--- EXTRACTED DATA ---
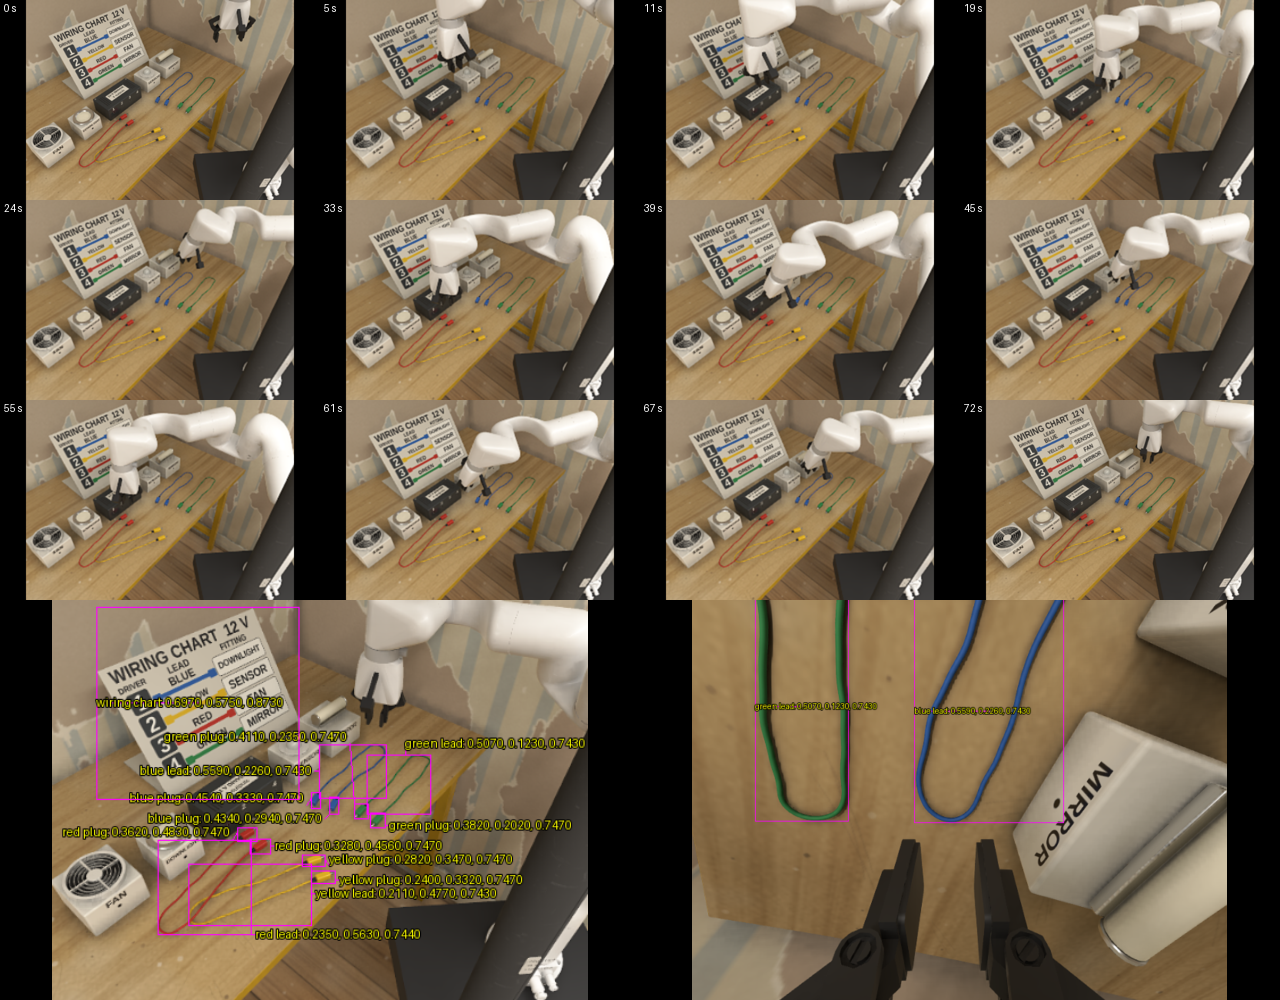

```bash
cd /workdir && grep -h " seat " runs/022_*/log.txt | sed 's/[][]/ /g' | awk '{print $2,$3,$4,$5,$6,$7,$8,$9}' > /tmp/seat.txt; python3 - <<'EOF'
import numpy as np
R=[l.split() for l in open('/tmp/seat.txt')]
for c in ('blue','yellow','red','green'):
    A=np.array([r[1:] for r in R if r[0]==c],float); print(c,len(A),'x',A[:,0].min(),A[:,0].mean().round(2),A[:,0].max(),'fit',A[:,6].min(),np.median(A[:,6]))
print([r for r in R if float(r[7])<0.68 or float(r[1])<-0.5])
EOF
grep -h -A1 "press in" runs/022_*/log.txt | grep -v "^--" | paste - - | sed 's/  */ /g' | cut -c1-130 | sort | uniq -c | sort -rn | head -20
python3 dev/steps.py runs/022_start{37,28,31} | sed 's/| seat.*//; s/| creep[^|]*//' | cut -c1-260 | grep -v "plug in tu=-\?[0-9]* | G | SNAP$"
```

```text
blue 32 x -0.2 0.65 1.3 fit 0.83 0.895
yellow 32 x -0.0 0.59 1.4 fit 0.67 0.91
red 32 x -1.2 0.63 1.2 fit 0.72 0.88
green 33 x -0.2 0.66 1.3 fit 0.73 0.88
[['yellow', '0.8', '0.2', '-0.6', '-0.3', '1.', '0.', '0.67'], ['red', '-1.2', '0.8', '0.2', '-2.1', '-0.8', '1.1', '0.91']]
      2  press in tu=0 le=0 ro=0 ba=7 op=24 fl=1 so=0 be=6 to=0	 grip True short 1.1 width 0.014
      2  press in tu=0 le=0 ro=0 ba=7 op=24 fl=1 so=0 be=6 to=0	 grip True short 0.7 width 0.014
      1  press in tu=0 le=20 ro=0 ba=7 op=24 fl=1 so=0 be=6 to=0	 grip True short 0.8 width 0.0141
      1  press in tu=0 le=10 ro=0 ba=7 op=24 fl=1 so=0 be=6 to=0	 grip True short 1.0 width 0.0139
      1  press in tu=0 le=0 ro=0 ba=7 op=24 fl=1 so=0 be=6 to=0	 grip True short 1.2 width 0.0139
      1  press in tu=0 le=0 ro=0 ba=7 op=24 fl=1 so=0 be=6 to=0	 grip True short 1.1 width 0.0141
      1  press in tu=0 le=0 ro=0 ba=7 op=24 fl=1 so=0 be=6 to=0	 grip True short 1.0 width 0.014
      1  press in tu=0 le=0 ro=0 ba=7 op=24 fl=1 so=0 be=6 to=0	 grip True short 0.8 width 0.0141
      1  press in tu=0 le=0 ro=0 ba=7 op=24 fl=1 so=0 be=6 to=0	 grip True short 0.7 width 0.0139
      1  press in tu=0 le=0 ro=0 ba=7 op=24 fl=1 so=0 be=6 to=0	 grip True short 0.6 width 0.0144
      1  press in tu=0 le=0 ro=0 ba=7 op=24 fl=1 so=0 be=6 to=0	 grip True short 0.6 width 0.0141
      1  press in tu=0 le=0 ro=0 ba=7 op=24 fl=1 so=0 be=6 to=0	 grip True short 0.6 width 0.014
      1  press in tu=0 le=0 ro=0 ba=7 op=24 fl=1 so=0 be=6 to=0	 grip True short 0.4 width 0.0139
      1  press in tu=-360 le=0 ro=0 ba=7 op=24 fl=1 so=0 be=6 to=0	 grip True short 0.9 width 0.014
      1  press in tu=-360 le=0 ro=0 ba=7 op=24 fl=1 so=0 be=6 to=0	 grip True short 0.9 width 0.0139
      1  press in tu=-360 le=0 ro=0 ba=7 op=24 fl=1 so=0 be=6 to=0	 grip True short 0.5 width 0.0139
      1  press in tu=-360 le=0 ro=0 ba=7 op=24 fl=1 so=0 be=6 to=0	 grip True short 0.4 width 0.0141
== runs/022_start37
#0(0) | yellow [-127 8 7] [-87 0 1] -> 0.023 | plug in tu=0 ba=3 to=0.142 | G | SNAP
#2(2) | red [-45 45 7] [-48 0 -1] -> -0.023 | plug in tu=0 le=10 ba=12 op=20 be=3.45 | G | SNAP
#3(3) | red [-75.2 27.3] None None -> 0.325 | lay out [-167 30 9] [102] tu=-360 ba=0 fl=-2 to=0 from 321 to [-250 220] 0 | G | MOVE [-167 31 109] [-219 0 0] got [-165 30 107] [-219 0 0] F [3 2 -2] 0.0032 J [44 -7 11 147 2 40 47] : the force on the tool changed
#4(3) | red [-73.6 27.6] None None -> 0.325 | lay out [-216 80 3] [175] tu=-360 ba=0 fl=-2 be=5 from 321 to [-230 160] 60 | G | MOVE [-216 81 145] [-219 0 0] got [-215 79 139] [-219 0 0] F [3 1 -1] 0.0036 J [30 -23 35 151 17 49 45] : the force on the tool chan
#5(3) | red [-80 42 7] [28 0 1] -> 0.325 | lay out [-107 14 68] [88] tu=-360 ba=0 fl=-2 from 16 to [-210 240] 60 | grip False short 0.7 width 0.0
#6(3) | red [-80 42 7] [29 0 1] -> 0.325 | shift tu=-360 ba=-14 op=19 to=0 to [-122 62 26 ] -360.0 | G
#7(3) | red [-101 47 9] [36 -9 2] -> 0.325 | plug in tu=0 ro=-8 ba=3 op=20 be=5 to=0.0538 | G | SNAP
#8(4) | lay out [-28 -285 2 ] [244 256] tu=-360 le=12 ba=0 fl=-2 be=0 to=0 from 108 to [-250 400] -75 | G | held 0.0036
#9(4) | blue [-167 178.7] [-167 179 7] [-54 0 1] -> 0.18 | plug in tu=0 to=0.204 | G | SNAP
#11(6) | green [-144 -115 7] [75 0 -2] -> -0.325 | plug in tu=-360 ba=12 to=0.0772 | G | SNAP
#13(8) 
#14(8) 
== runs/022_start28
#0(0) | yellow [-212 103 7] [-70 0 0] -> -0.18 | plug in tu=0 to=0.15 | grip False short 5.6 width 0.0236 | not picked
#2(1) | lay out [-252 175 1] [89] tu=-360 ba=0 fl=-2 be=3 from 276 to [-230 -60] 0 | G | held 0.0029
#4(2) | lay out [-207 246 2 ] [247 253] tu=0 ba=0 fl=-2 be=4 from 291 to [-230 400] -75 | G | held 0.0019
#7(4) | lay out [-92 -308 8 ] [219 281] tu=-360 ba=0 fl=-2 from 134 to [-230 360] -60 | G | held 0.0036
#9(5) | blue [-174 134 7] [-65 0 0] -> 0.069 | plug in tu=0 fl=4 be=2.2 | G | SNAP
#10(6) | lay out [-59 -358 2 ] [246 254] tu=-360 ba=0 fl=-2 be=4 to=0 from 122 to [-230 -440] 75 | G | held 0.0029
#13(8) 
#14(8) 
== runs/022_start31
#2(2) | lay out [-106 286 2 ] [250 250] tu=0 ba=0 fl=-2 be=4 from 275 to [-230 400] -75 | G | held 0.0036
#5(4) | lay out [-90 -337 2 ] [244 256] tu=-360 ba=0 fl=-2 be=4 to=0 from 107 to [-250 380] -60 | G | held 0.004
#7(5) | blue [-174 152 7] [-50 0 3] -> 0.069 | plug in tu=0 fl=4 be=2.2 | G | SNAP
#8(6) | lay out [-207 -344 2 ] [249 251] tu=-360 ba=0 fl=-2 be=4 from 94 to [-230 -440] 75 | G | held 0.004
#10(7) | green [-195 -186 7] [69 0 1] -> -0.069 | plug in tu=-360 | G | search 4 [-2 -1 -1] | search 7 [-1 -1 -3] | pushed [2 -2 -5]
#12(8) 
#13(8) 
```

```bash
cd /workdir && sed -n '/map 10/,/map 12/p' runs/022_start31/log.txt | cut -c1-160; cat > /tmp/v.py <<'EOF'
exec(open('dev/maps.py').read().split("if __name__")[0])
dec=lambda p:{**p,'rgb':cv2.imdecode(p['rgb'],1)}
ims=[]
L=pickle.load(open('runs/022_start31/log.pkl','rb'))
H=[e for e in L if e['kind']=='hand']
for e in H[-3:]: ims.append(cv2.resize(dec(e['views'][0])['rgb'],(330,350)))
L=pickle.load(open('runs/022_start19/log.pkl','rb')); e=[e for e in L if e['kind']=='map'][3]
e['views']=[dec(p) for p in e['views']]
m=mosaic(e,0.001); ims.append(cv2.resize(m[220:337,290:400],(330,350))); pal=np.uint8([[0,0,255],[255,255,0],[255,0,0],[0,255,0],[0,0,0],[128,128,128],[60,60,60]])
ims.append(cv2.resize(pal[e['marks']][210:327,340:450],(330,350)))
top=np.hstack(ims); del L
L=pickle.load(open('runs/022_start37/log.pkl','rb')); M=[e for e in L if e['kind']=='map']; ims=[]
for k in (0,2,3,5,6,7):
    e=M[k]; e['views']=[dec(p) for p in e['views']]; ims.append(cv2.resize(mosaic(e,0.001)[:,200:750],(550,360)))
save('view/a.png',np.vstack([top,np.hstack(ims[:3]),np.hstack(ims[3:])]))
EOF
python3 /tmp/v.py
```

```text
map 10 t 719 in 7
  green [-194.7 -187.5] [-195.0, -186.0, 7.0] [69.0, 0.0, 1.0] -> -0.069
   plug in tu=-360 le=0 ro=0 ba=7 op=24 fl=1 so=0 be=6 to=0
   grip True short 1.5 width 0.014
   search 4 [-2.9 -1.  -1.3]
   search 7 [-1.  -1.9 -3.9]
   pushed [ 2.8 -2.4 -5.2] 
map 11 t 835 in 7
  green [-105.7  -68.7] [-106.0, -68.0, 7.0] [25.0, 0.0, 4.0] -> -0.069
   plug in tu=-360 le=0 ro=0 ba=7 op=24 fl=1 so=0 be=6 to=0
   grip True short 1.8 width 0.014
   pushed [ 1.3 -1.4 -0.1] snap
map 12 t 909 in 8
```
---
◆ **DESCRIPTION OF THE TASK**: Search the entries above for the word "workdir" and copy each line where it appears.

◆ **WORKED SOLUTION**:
cd /workdir && grep -h " seat " runs/022_*/log.txt | sed 's/[][]/ /g' | awk '{print $2,$3,$4,$5,$6,$7,$8,$9}' > /tmp/seat.txt; python3 - <<'EOF'
cd /workdir && sed -n '/map 10/,/map 12/p' runs/022_start31/log.txt | cut -c1-160; cat > /tmp/v.py <<'EOF'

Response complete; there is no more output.